If it is a precedent, it is significant that two of the five commissioners have supported the thinking – more so because they are from opposite parties and have sometimes opposing voting records that indicate different thinking about the CPSIA. Though ultimately casting opposing votes on the petition behind the GC’s opinion, Commissioners Nancy Nord and Thomas Moore nonetheless agreed with CPSC lawyers that most pens would not be covered by the CPSIA. The other three commissioners were not sitting at the time, but they seem to be in general agreement with either Nord or Moore on CPSIA matters.

Other Product Safety Forum stories on the pen opinion are here and here.


(2) Should CPSC have discretion to assess risk of lead absorption?

This question goes to the heart of much of the criticism and concern about the CPSIA. It is what Commissioner Anne Northup attempted to address when she unsuccessfully sought a reading of absorption of any lead in the statute as a de minimis standard that allows a negligible amount of lead for which there is virtually no chance of absorption or change to blood lead level.


(3) Should the law distinguish between children’s products and general-purpose products?

The Wall Street Journal writes about the Learning Curves decision “…the language of the law says the Commission can't consider risk in granting exclusions.
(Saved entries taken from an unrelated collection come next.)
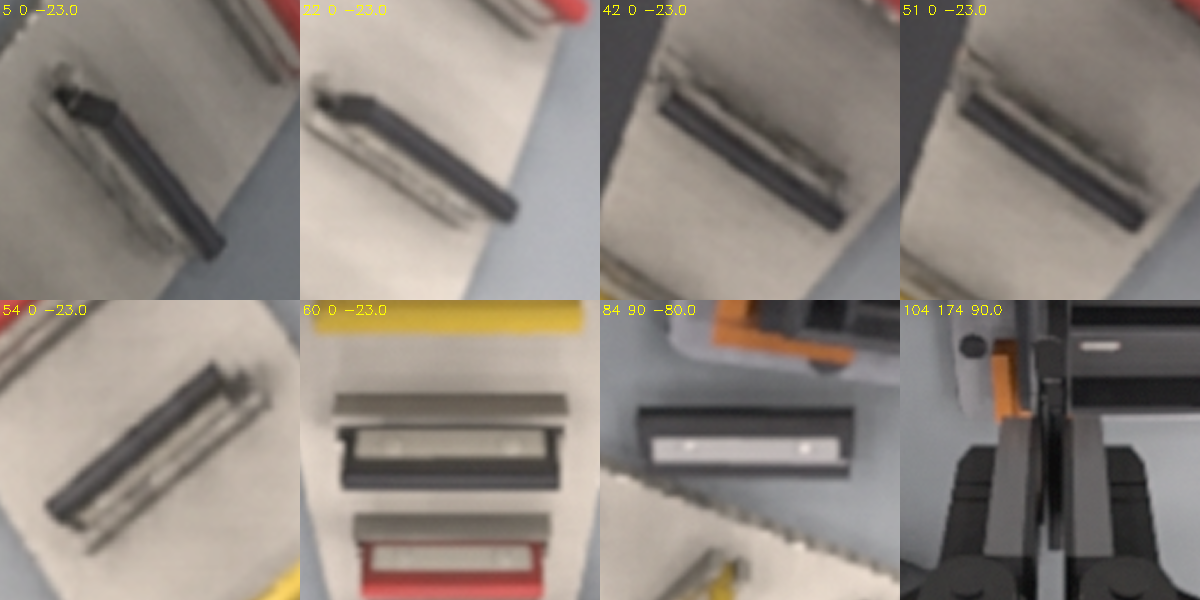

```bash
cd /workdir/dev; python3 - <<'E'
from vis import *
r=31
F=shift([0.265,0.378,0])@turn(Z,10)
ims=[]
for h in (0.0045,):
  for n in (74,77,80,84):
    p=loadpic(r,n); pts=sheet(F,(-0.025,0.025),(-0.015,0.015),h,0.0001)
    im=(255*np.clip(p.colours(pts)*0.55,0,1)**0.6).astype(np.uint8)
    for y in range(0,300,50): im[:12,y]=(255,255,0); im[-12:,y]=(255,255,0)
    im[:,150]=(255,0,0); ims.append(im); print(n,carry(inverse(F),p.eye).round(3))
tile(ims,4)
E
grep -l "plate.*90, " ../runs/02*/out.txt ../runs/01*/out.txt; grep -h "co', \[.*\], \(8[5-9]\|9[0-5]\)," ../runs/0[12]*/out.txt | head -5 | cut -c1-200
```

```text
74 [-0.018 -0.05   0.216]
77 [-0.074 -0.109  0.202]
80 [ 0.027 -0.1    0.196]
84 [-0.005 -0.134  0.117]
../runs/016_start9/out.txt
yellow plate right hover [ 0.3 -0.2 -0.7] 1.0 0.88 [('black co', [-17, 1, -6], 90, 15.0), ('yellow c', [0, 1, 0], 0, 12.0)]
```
Any potential absorption of lead at all is grounds for a ban, despite its presence in other common brass fixtures kids get their hands on regularly, like … keys.”

Of course, this is not entirely true. CPSC can and does assess risk in the matter – risk of accessibility. Once the sharps probe establishes risk of contact, then there is little discretion. This regulatory scheme (accessibility mandates action) is not new for CPSC when dealing with children’s items. It long has applied it to the regulation of small parts/items and to sharp/pointed items in children’s products.

While the Wall Street Journal’s at first reading might seem to be complaining about the lack of discretion related to absorption (once risk of contact is assessed), the paper really is complaining that the law treats children’s products differently from general-purpose items. Consider the validity of its complaint compared to hypothetical complaints about small parts and sharp items in toys:
  • Any potential choking at all is grounds for action, despite the presence other common items that fit into the small parts cylinder and that kids get their hands on regularly, like keys.
  • Any potential skin cut at all is grounds for action, despite the presence of other common sharp items that kids get their hands on regularly, like thumbtacks.

The pertinent question, of course, is whether brass is a hazard, not whether CPSC should treat children’s products differently from general-purpose items. Nonetheless, the latter question is used criticize the currently very stringent application of CPSIA Section 101.


(4) Should CPSC apply stronger rules to barely accessible items than it does to components of the same material that are intended to be regularly mouthed?

This question also is behind the musical instrument complaint. It’s much harder to dismiss than the issue of treating toys differently from keys.

If the thinking in Question 1 above turns out to be how CPSC handles musical instruments (that the majority are general purpose items not subject to CPSIA lead-content regulations), then CPSC will be regulating barely accessible components more strongly than it items intended to be mouthed.

Leaving aside the CPSC-vs-FDA jurisdiction issue, imagine the outcry if bisphenol-A (BPA) were barred in barely accessible toy components but allowed in microwavable food containers simply because food containers are general purpose items regularly used by – but not primarily intended for – children.

This issue illustrates the damned-if-you-do-damned-if-you-don’t dilemma CPSC faces here. It either treats musical instruments as children’s products, thereby restricting the market, or it treats them as general-purpose items, thereby giving more lenience to items intended to be mouthed than it does to hard to access parts.